R. Kelly Garrett, Robert Bond, and Shannon Poulsen are communication professors at The Ohio State University.
This article is republished from The Conversation under a Creative Commons license. Read the original article.
In July, the website Snopes published a piece fact-checking a story posted on The Babylon Bee, a popular satirical news site with a conservative bent.
But does everyone recognize satire as readily as French seems to?
Our team of communication researchers has spent years studying misinformation, satire, and social media. Over the last several months, we’ve surveyed Americans’ beliefs about dozens of high-profile political issues. We identified news stories—both true and false—that were being shared widely on social media.
We discovered that many of the false stories weren’t the kind that were trying to intentionally deceive their readers; they actually came from satirical sites, and many people seemed to believe them.
Fool me once
People have long mistaken satire for real news.
On his popular satirical news show The Colbert Report, comedian Stephen Colbert assumed the character of a conservative cable news pundit. However, researchers found that conservatives regularly misinterpreted Colbert’s performance to be a sincere expression of his political beliefs.
The Onion, a popular satirical news website, is misunderstood so often that there’s a large online community dedicated to ridiculing those who have been fooled.
Sometimes satire is easy to spot, like when The Babylon Bee reported that President Donald Trump had appointed Joe Biden to head up the Transportation Security Administration based on “Biden’s skill getting inappropriately close to people and making unwanted physical advances.” But other headlines are more difficult to assess.
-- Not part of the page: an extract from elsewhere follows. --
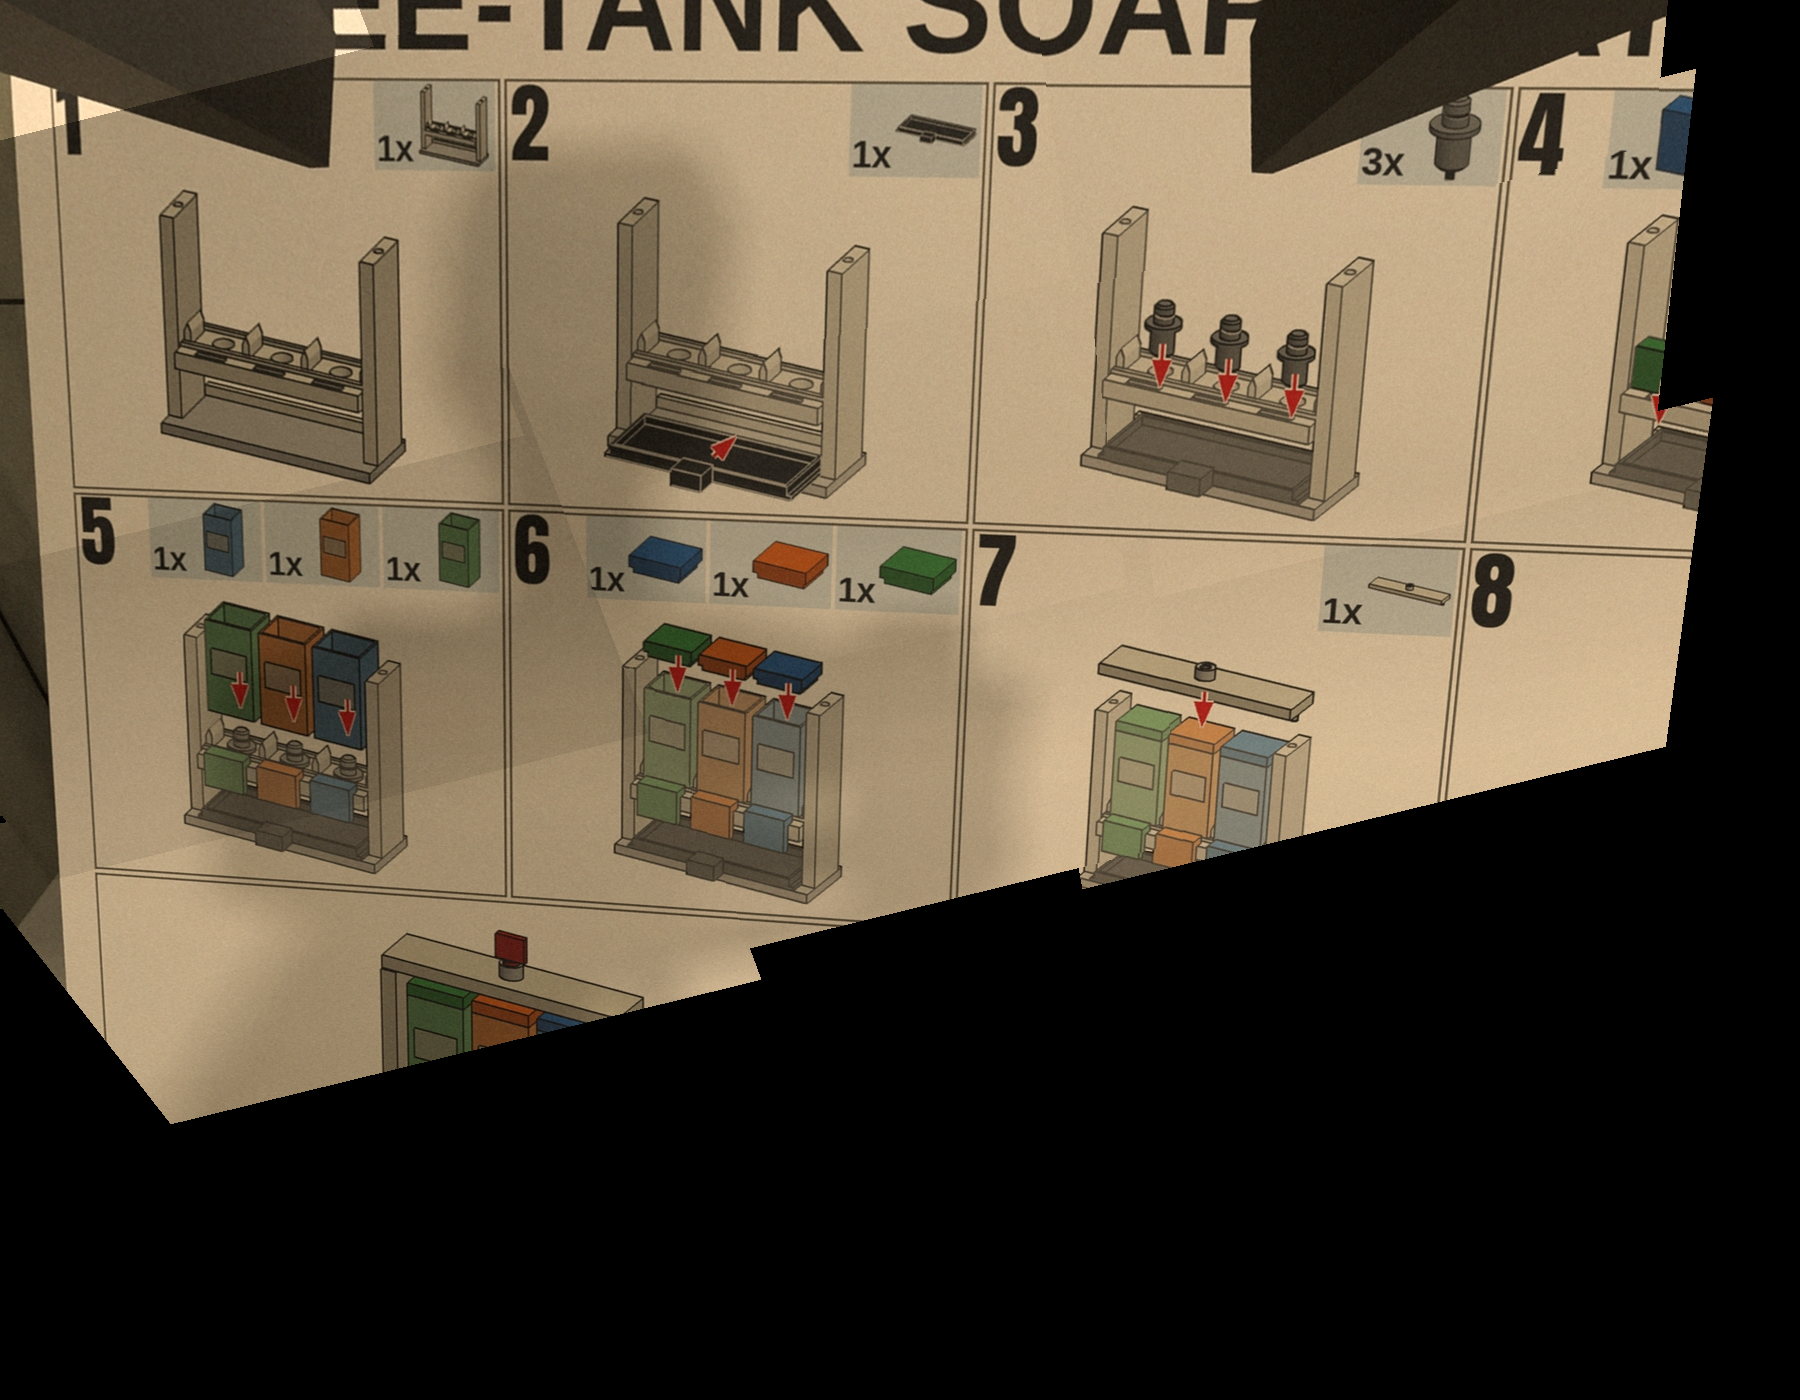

For example, the claim that John Bolton described an attack on two Saudi oil tankers as “an attack on all Americans” might sound plausible until you’re told that the story appeared in The Onion.
The truth is, understanding online political satire isn’t easy. Many satirical websites mimic the tone and appearance of news sites. You have to be familiar with the political issue being satirized. You have to understand what normal political rhetoric looks like, and you have to recognize exaggeration. Otherwise, it’s pretty easy to mistake a satirical message for a literal one.
Do you know it when you see it?
Our study on misinformation and social media lasted six months. Every two weeks, we identified 10 of the most shared fake political stories on social media, which included satirical stories. Others were fake news reports meant to deliberately mislead readers.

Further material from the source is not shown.